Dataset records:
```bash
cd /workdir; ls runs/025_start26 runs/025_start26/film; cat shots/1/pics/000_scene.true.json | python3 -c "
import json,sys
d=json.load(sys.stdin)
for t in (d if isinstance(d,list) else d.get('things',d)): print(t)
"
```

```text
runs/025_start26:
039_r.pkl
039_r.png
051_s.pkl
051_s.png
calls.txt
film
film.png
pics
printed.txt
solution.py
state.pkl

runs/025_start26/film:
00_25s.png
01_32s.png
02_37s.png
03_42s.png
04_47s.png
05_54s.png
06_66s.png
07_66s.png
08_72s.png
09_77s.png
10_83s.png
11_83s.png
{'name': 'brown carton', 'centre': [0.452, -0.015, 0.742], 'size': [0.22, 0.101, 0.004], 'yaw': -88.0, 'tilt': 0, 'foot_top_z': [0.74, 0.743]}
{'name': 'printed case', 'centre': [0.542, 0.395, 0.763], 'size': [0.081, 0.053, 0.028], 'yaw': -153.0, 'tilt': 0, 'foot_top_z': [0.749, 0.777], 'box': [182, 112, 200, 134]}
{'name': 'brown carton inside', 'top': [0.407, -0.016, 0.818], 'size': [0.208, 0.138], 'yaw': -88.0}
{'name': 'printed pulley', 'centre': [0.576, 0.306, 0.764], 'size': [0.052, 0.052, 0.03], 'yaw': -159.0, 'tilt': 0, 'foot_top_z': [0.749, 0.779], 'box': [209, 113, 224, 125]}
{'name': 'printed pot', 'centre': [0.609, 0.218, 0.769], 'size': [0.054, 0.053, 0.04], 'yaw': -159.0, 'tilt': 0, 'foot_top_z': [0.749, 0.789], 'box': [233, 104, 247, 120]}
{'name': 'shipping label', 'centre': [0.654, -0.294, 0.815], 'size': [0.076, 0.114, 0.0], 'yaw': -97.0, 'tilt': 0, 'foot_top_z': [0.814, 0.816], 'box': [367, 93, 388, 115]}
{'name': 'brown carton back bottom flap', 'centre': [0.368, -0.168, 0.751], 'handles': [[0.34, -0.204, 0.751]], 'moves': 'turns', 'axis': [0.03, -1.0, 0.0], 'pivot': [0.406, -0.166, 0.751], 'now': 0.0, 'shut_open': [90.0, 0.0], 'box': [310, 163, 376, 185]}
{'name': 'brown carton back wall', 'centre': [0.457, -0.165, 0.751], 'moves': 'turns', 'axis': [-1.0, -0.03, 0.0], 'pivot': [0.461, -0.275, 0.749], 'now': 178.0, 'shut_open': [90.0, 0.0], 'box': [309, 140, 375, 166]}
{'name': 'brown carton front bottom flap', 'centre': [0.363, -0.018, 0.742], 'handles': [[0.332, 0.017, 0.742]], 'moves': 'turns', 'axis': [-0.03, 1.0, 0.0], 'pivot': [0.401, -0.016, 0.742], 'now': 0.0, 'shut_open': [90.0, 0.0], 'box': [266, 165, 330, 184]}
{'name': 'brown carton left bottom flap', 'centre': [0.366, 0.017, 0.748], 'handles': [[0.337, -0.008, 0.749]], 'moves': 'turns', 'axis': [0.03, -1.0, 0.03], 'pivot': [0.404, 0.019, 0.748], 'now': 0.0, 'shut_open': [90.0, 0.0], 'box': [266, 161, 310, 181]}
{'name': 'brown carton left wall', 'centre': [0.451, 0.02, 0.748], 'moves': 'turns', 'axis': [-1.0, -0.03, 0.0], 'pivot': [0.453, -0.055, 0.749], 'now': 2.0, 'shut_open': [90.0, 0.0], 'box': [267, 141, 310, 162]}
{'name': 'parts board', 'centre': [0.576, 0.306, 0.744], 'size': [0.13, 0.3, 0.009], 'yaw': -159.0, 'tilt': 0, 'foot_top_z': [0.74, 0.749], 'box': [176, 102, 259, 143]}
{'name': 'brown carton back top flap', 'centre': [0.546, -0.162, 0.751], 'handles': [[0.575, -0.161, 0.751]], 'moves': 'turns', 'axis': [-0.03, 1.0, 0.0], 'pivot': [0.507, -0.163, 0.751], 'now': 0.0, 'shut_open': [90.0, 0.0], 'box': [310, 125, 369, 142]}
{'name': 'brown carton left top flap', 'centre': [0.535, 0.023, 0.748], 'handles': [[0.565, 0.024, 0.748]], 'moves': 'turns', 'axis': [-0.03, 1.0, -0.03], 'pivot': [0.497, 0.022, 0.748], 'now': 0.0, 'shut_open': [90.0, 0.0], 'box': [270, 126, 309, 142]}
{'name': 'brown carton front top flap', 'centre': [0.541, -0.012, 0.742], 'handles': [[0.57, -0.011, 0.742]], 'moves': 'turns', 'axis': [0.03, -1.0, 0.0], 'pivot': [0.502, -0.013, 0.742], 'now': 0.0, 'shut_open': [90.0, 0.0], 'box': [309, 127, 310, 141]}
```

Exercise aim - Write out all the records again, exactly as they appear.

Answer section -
```bash
cd /workdir; ls runs/025_start26 runs/025_start26/film; cat shots/1/pics/000_scene.true.json | python3 -c "
import json,sys
d=json.load(sys.stdin)
for t in (d if isinstance(d,list) else d.get('things',d)): print(t)
"
```

```text
runs/025_start26:
039_r.pkl
039_r.png
051_s.pkl
051_s.png
calls.txt
film
film.png
pics
printed.txt
solution.py
state.pkl

runs/025_start26/film:
00_25s.png
01_32s.png
02_37s.png
03_42s.png
04_47s.png
05_54s.png
06_66s.png
07_66s.png
08_72s.png
09_77s.png
10_83s.png
11_83s.png
{'name': 'brown carton', 'centre': [0.452, -0.015, 0.742], 'size': [0.22, 0.101, 0.004], 'yaw': -88.0, 'tilt': 0, 'foot_top_z': [0.74, 0.743]}
{'name': 'printed case', 'centre': [0.542, 0.395, 0.763], 'size': [0.081, 0.053, 0.028], 'yaw': -153.0, 'tilt': 0, 'foot_top_z': [0.749, 0.777], 'box': [182, 112, 200, 134]}
{'name': 'brown carton inside', 'top': [0.407, -0.016, 0.818], 'size': [0.208, 0.138], 'yaw': -88.0}
{'name': 'printed pulley', 'centre': [0.576, 0.306, 0.764], 'size': [0.052, 0.052, 0.03], 'yaw': -159.0, 'tilt': 0, 'foot_top_z': [0.749, 0.779], 'box': [209, 113, 224, 125]}
{'name': 'printed pot', 'centre': [0.609, 0.218, 0.769], 'size': [0.054, 0.053, 0.04], 'yaw': -159.0, 'tilt': 0, 'foot_top_z': [0.749, 0.789], 'box': [233, 104, 247, 120]}
{'name': 'shipping label', 'centre': [0.654, -0.294, 0.815], 'size': [0.076, 0.114, 0.0], 'yaw': -97.0, 'tilt': 0, 'foot_top_z': [0.814, 0.816], 'box': [367, 93, 388, 115]}
{'name': 'brown carton back bottom flap', 'centre': [0.368, -0.168, 0.751], 'handles': [[0.34, -0.204, 0.751]], 'moves': 'turns', 'axis': [0.03, -1.0, 0.0], 'pivot': [0.406, -0.166, 0.751], 'now': 0.0, 'shut_open': [90.0, 0.0], 'box': [310, 163, 376, 185]}
{'name': 'brown carton back wall', 'centre': [0.457, -0.165, 0.751], 'moves': 'turns', 'axis': [-1.0, -0.03, 0.0], 'pivot': [0.461, -0.275, 0.749], 'now': 178.0, 'shut_open': [90.0, 0.0], 'box': [309, 140, 375, 166]}
{'name': 'brown carton front bottom flap', 'centre': [0.363, -0.018, 0.742], 'handles': [[0.332, 0.017, 0.742]], 'moves': 'turns', 'axis': [-0.03, 1.0, 0.0], 'pivot': [0.401, -0.016, 0.742], 'now': 0.0, 'shut_open': [90.0, 0.0], 'box': [266, 165, 330, 184]}
{'name': 'brown carton left bottom flap', 'centre': [0.366, 0.017, 0.748], 'handles': [[0.337, -0.008, 0.749]], 'moves': 'turns', 'axis': [0.03, -1.0, 0.03], 'pivot': [0.404, 0.019, 0.748], 'now': 0.0, 'shut_open': [90.0, 0.0], 'box': [266, 161, 310, 181]}
{'name': 'brown carton left wall', 'centre': [0.451, 0.02, 0.748], 'moves': 'turns', 'axis': [-1.0, -0.03, 0.0], 'pivot': [0.453, -0.055, 0.749], 'now': 2.0, 'shut_open': [90.0, 0.0], 'box': [267, 141, 310, 162]}
{'name': 'parts board', 'centre': [0.576, 0.306, 0.744], 'size': [0.13, 0.3, 0.009], 'yaw': -159.0, 'tilt': 0, 'foot_top_z': [0.74, 0.749], 'box': [176, 102, 259, 143]}
{'name': 'brown carton back top flap', 'centre': [0.546, -0.162, 0.751], 'handles': [[0.575, -0.161, 0.751]], 'moves': 'turns', 'axis': [-0.03, 1.0, 0.0], 'pivot': [0.507, -0.163, 0.751], 'now': 0.0, 'shut_open': [90.0, 0.0], 'box': [310, 125, 369, 142]}
{'name': 'brown carton left top flap', 'centre': [0.535, 0.023, 0.748], 'handles': [[0.565, 0.024, 0.748]], 'moves': 'turns', 'axis': [-0.03, 1.0, -0.03], 'pivot': [0.497, 0.022, 0.748], 'now': 0.0, 'shut_open': [90.0, 0.0], 'box': [270, 126, 309, 142]}
{'name': 'brown carton front top flap', 'centre': [0.541, -0.012, 0.742], 'handles': [[0.57, -0.011, 0.742]], 'moves': 'turns', 'axis': [0.03, -1.0, 0.0], 'pivot': [0.502, -0.013, 0.742], 'now': 0.0, 'shut_open': [90.0, 0.0], 'box': [309, 127, 310, 141]}
```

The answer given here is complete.